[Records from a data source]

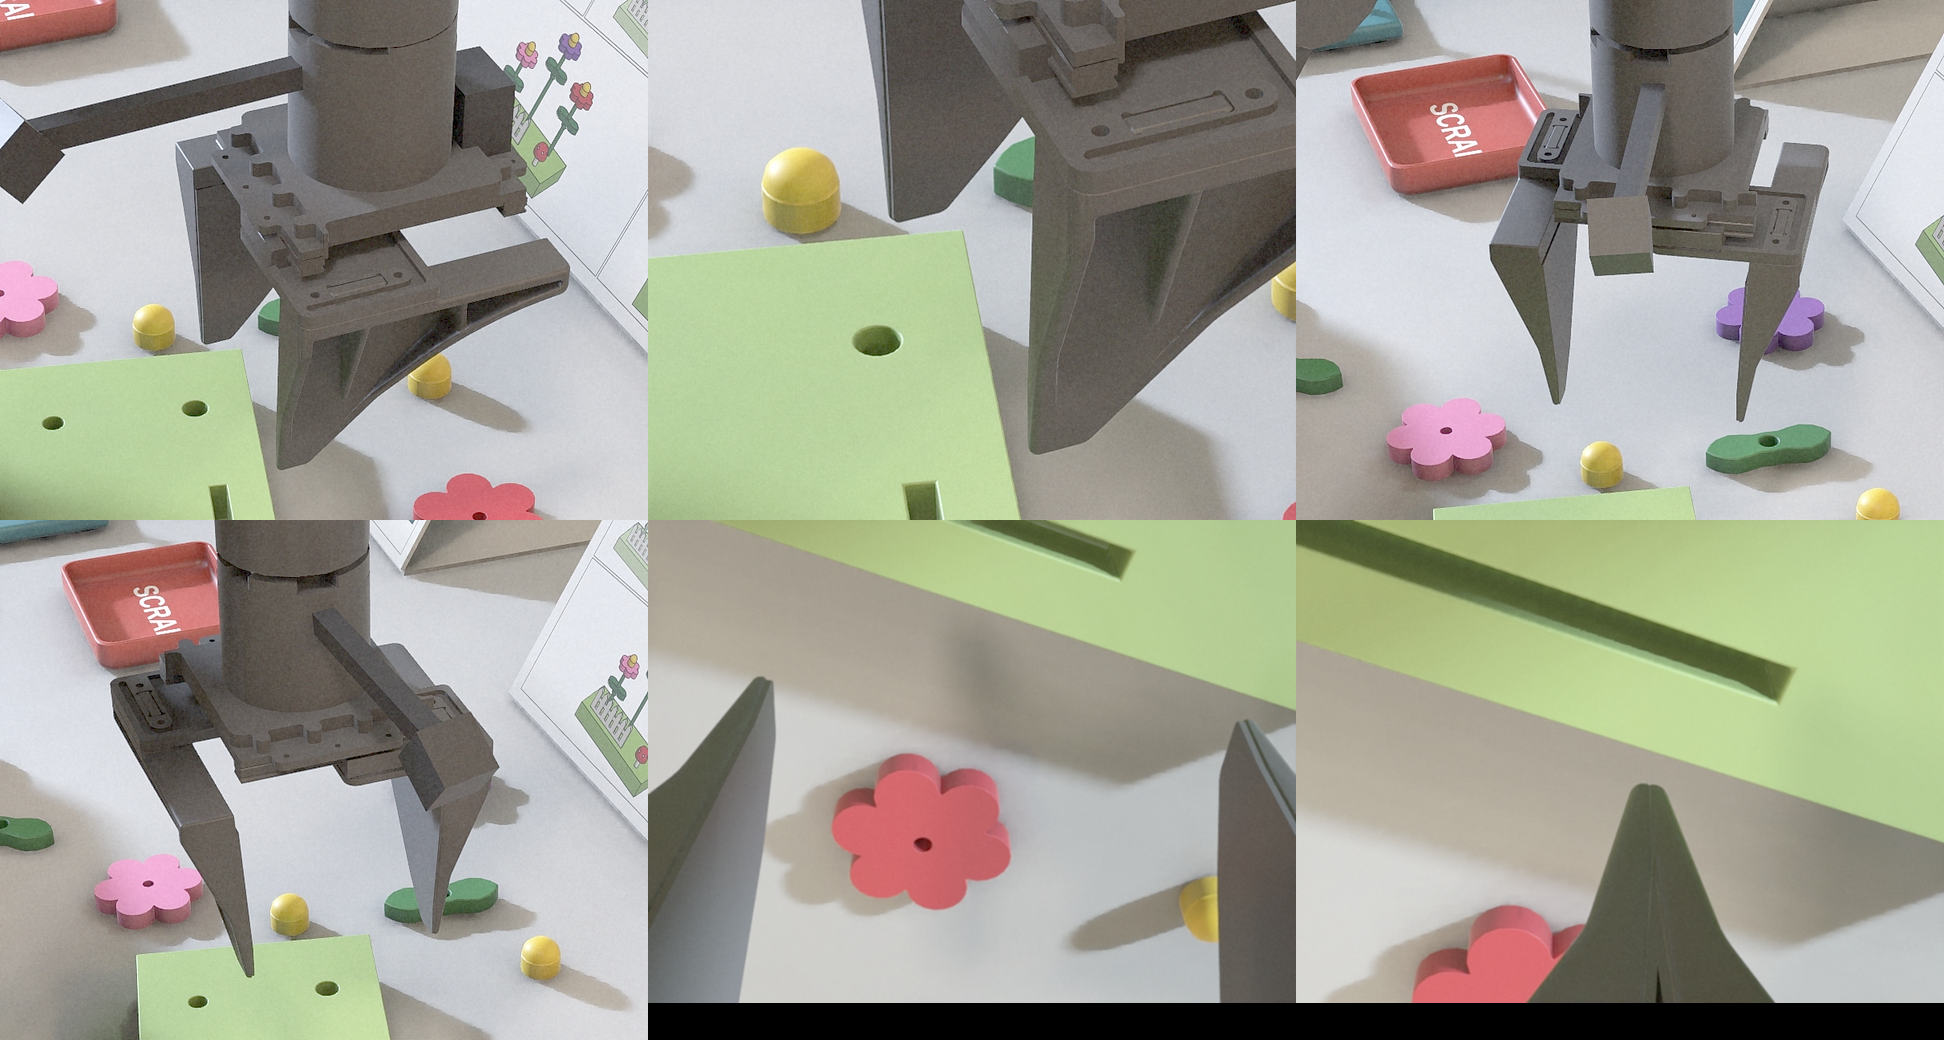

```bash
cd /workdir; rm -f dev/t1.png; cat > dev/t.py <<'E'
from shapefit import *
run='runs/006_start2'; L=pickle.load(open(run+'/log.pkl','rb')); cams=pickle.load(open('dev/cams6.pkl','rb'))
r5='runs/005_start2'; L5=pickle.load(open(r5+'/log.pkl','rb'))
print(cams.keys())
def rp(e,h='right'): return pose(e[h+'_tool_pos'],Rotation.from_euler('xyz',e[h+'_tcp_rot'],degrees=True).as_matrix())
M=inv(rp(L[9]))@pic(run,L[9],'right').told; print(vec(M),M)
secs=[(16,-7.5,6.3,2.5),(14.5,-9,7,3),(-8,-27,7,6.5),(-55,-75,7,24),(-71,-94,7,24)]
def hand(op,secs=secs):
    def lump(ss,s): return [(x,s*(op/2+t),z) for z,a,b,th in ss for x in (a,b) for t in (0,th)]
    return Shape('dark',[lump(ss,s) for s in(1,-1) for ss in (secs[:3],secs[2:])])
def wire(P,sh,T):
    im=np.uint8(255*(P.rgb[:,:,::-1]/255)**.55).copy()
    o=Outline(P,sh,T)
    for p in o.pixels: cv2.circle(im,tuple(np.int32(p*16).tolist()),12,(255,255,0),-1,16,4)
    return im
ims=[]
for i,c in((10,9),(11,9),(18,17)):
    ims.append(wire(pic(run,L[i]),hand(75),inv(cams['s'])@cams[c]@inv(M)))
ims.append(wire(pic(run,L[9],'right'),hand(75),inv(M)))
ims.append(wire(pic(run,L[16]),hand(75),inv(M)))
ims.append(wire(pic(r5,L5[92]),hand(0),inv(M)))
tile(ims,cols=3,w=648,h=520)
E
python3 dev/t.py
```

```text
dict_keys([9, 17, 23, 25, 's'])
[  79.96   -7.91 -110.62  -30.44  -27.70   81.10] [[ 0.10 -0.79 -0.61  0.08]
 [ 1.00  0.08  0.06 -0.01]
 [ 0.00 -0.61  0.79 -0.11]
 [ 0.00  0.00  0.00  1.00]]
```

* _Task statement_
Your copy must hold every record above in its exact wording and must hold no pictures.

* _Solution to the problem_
```bash
cd /workdir; rm -f dev/t1.png; cat > dev/t.py <<'E'
from shapefit import *
run='runs/006_start2'; L=pickle.load(open(run+'/log.pkl','rb')); cams=pickle.load(open('dev/cams6.pkl','rb'))
r5='runs/005_start2'; L5=pickle.load(open(r5+'/log.pkl','rb'))
print(cams.keys())
def rp(e,h='right'): return pose(e[h+'_tool_pos'],Rotation.from_euler('xyz',e[h+'_tcp_rot'],degrees=True).as_matrix())
M=inv(rp(L[9]))@pic(run,L[9],'right').told; print(vec(M),M)
secs=[(16,-7.5,6.3,2.5),(14.5,-9,7,3),(-8,-27,7,6.5),(-55,-75,7,24),(-71,-94,7,24)]
def hand(op,secs=secs):
    def lump(ss,s): return [(x,s*(op/2+t),z) for z,a,b,th in ss for x in (a,b) for t in (0,th)]
    return Shape('dark',[lump(ss,s) for s in(1,-1) for ss in (secs[:3],secs[2:])])
def wire(P,sh,T):
    im=np.uint8(255*(P.rgb[:,:,::-1]/255)**.55).copy()
    o=Outline(P,sh,T)
    for p in o.pixels: cv2.circle(im,tuple(np.int32(p*16).tolist()),12,(255,255,0),-1,16,4)
    return im
ims=[]
for i,c in((10,9),(11,9),(18,17)):
    ims.append(wire(pic(run,L[i]),hand(75),inv(cams['s'])@cams[c]@inv(M)))
ims.append(wire(pic(run,L[9],'right'),hand(75),inv(M)))
ims.append(wire(pic(run,L[16]),hand(75),inv(M)))
ims.append(wire(pic(r5,L5[92]),hand(0),inv(M)))
tile(ims,cols=3,w=648,h=520)
E
python3 dev/t.py
```

```text
dict_keys([9, 17, 23, 25, 's'])
[  79.96   -7.91 -110.62  -30.44  -27.70   81.10] [[ 0.10 -0.79 -0.61  0.08]
 [ 1.00  0.08  0.06 -0.01]
 [ 0.00 -0.61  0.79 -0.11]
 [ 0.00  0.00  0.00  1.00]]
```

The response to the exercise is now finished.